Congress Passes a Bill to Abolish the African Slave Trade 210 Years Ago Today

On March 2, 1807, Congress passed “An Act to Prohibit the Importation of Slaves into any Port or Place Within the Jurisdiction of the United States, From and After the First Day of January, in the Year of our Lord One Thousand Eight Hundred and Eight.”

The bill provided that after January 1, 1808,

it shall not be lawful to import or bring into the United States or the territories thereof from any foreign kingdom, place, or country, any negro, mulatto, or person of colour, with intent to hold, sell, or dispose of such negro, mulatto, or person of colour, as a slave, or to be held to service or labour.

The first ship of African slaves arrived in North America at Jamestown, VA, in August 1619.

The slave trade was protected in the text of the United States Constitution in Article I, Section 9, Clause 1:

The Migration or Importation of such Persons as any of the States now existing shall think proper to admit, shall not be prohibited by the Congress prior to the Year one thousand eight hundred and eight, but a Tax or duty may be imposed on such Importation, not exceeding ten dollars for each Person.

With respect to amending this clause of the Constitution, Article V provides:

Provided that no Amendment which may be made prior to the Year One thousand eight hundred and eight shall in any Manner affect the first and fourth Clauses in the Ninth Section of the first Article; and that no State, without its Consent, shall be deprived of it’s equal Suffrage in the Senate.
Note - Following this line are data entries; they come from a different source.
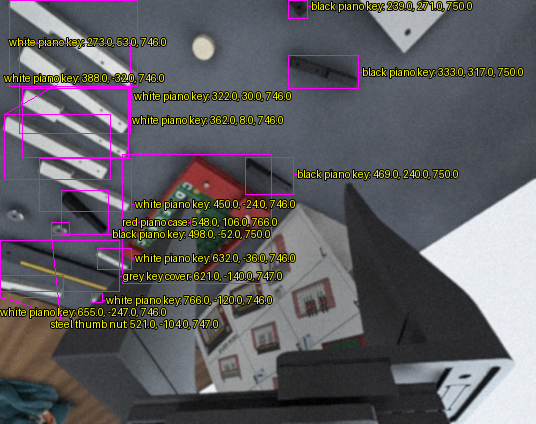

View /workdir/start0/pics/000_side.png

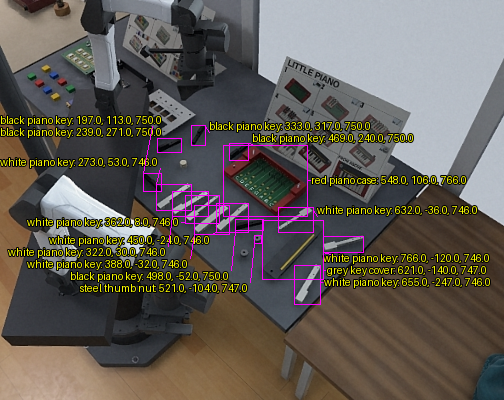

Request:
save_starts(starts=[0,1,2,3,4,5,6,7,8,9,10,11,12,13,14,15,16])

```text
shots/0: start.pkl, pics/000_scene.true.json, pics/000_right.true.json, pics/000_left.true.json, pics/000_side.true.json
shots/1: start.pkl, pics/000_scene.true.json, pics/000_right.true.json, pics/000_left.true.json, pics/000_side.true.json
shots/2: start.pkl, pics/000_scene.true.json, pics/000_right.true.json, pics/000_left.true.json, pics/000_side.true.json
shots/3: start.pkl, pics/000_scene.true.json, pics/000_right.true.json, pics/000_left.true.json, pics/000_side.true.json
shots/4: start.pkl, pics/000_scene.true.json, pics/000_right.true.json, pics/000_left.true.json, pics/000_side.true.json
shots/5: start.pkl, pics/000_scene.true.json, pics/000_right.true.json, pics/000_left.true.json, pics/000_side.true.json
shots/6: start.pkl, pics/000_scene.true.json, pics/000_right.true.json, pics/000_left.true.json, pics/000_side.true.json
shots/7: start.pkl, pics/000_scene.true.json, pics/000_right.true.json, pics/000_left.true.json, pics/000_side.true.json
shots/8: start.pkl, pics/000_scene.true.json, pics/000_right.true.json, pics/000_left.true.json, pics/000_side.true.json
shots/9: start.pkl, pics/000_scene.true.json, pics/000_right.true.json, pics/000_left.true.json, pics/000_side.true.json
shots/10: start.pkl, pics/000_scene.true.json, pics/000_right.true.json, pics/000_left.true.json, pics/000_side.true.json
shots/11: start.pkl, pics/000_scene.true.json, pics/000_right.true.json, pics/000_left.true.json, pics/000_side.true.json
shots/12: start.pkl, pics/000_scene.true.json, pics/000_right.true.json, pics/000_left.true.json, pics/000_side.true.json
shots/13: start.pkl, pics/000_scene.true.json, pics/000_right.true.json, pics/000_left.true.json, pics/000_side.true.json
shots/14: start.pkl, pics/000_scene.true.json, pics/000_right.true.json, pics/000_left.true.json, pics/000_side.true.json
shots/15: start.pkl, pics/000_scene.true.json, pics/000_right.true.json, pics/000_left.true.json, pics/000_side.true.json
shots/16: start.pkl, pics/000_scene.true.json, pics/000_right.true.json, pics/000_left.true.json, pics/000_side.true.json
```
In Federalist No. 42, Madison explained why these provisions were written into the Constitution:

It were doubtless to be wished that the power of prohibiting the importation of slaves, had not been postponed until the year 1808, or rather that it had been suffered to have immediate operation. But it is not difficult to account either for this restriction on the general government, or for the manner in which the whole clause is expressed. It ought to be considered as a great point gained in favor of humanity, that a period of twenty years may terminate for ever within these States, a traffic which has so long and so loudly upbraided the barbarism of modern policy; that within that period it will receive a considerable discouragement from the federal Government, and may be totally abolished by a concurrence of the few States which continue the unnatural traffic, in the prohibitory example which has been given by so great a majority of the Union. Happy would it be for the unfortunate Africans, if an equal prospect lay before them, of being redeemed from the oppressions of their European brethren! Attempts have been made to pervert this clause into an objection against the Constitution, by representing it on one side as a criminal toleration of an illicit practice, and on another, as calculated to prevent voluntary and beneficial emigrations from Europe to America. I mention these misconstructions, not with a view to give them an answer, for they deserve none; but as specimens of the manner and spirit in which some have thought fit to conduct their opposition to the proposed government.

Because of the provisions of the Constitution protecting the slave trade, the Three-Fifths Clause, and the Fugitive Slave Clause, Frederick Douglass said of the Constitution: “it was ‘conceived in sin, and shapen in iniquity.'” Douglass explained

Had the Constitution dropped down from the blue overhanging sky, upon a land uncursed by slavery , and without an interpreter, although some difficulty might have occurred in applying its manifold provisions, yet so cunningly is it framed, that no one would have imagined that it recognized or sanctioned slavery. But having a terrestrial, and not a celestial origin, we find no difficulty in ascertaining its meaning in all the parts which we allege to relate to slavery. Slavery existed before the Constitution, in the very States by whom it was made and adopted. — Slaveholders took a large share in making it. It was made in view of the existence of slavery, and in a manner well calculated to aid and strengthen that heaven-daring crime.

 

America would have to fight a bloody Civil War before slavery was fully abolished via the 13th Amendment, reading –

Section 1.
Neither slavery nor involuntary servitude, except as a punishment for crime whereof the party shall have been duly convicted, shall exist within the United States, or any place subject to their jurisdiction.

Section 2.
Congress shall have power to enforce this article by appropriate legislation.